B. References to Unnamed Co-Conspirators
Defendant next challenges repeated references in the Indictment to her alleged actions with unnamed co-conspirators, both "known and unknown" to the grand jury. When a defendant raises a challenge to such vague phrasing in an indictment, a court must determine whether the challenged language is relevant to the charges contained therein and, if not, whether use of such phrasing is prejudicial. See, e.g., Gatto, 746 F. Supp. at 456-57. Here, the challenged language is relevant to proving the government's allegations of Defendant's participation in racketeering, mail fraud, and wire fraud conspiracies, as charged in Counts Two, Twenty-Two, and Twenty-Seven. Cf. id. (holding that indictments properly reference all allegations that are relevant to the government's case and will be part of the proof at trial). In addition, the Court finds no prejudice from the inclusion of these terms. As a result, the Motion to strike these references will be denied.
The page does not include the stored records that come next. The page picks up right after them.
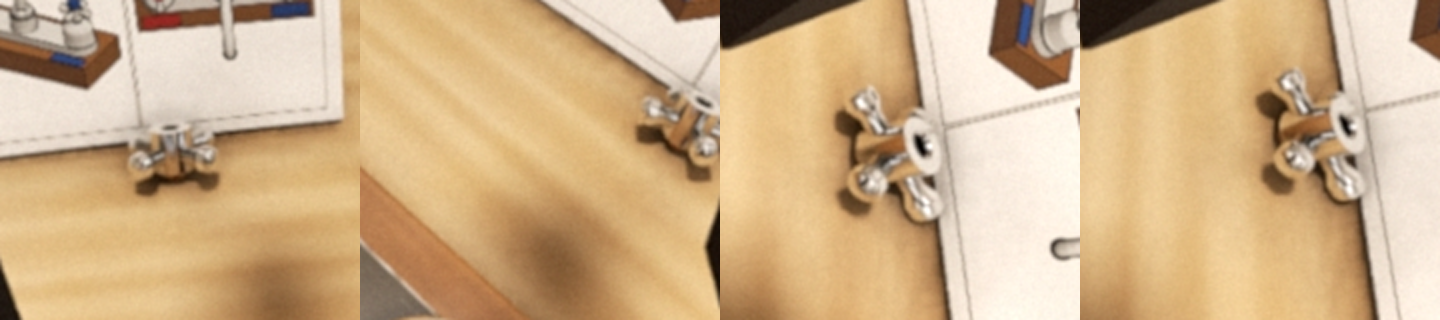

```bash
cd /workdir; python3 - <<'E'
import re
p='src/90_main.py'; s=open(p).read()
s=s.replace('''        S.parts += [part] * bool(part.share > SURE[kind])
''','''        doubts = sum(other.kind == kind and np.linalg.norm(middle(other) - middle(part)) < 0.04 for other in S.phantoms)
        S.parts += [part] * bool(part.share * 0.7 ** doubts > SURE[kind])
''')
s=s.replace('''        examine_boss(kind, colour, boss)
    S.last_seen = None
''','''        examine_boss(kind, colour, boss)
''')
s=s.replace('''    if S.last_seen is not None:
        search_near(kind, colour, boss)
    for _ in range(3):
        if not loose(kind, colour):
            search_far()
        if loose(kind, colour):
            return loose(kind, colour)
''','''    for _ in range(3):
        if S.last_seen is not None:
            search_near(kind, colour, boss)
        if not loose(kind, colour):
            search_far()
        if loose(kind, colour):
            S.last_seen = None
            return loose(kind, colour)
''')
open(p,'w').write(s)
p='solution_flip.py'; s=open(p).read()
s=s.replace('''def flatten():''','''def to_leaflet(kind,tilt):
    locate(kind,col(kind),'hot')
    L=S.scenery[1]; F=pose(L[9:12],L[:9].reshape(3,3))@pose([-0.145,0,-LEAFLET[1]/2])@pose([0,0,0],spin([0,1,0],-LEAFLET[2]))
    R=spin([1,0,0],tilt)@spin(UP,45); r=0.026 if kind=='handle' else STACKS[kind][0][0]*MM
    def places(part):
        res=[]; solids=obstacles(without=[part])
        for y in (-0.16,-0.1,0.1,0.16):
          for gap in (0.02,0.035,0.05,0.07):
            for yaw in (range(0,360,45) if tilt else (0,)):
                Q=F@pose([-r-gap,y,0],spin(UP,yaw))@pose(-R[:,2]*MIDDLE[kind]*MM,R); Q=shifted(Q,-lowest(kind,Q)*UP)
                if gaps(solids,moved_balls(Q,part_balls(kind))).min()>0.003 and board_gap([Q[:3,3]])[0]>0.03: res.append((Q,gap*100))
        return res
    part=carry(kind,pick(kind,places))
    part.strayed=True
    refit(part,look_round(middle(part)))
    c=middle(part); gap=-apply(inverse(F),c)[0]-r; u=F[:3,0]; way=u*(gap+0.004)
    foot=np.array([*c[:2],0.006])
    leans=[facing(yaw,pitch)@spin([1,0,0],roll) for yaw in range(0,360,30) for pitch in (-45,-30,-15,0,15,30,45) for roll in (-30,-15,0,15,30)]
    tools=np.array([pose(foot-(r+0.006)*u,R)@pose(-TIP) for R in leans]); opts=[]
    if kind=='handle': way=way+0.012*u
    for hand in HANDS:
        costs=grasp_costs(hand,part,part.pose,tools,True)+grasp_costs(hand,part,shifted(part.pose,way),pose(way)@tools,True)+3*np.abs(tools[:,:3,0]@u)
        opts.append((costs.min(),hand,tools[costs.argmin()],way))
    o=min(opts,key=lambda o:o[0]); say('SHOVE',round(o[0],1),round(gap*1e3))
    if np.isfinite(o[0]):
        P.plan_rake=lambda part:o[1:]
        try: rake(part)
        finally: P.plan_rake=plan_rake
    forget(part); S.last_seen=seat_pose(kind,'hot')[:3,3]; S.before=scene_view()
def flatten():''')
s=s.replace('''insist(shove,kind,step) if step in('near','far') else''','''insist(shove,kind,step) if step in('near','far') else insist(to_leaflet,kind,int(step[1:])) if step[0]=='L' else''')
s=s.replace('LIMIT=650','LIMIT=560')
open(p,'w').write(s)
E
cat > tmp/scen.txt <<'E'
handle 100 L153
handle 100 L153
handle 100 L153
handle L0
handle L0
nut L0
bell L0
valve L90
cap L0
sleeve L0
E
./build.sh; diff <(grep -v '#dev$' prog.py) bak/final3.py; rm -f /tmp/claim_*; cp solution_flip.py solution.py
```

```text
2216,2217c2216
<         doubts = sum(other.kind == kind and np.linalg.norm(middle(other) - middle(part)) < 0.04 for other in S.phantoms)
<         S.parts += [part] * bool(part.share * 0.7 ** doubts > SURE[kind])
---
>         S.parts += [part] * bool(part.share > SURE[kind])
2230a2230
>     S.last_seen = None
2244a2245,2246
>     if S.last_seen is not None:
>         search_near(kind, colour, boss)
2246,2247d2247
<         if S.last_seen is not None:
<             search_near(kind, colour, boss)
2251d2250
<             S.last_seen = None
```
C. References to Solicitations from Drug Dealers
Finally, Defendant objects to language in the Indictment related to her alleged solicitation of payments from drug dealers as irrelevant and prejudicial. However, this allegation is relevant to the Indictment. First, evidence of acceptance of such payments goes towards proof of the existence an enterprise, and its manner and means, which the government must establish in order to prove a violation of RICO, as charged in Counts One and Two. See United States v. Turkette, 452 U.S. 576, 583 (1981) (requiring separate proof of an enterprise and a pattern of racketeering activity in order to establish a RICO violation);see also United States v. DiSalvo, 34 F.3d 1204, 1221 (3d Cir. 1994) (ruling that evidence of certain acts, including uncharged crimes, may be presented to establish the existence of a RICO enterprise, the relationship between the conspirators, the members' knowledge of the illegal activities of the enterprise, or defendant's knowing and willful association with the enterprise and its affairs); United States v. Eufrasio, 935 F.2d 553, 572-73 (3d Cir. 1991); United States v. Clemente, 22 F.3d 477, 483 (2d Cir. 1994).
Second, these allegations support the various tax-violation charges, contained in Counts Thirty-Five through Forty-Five, as an alleged source of income that Defendant failed to report. Thus, these references are highly relevant to the charges the government seeks to prove at trial and, therefore, are properly included in the indictment.See, e.g., Yeaman, 987 F. Supp. at 377 (holding that if language is information related to the charges that the government intends to prove at trial, it cannot be stricken as surplusage even if prejudicial).
III. Conclusion
For the foregoing reasons, the Defendant's Motion will be denied. An appropriate Order follows.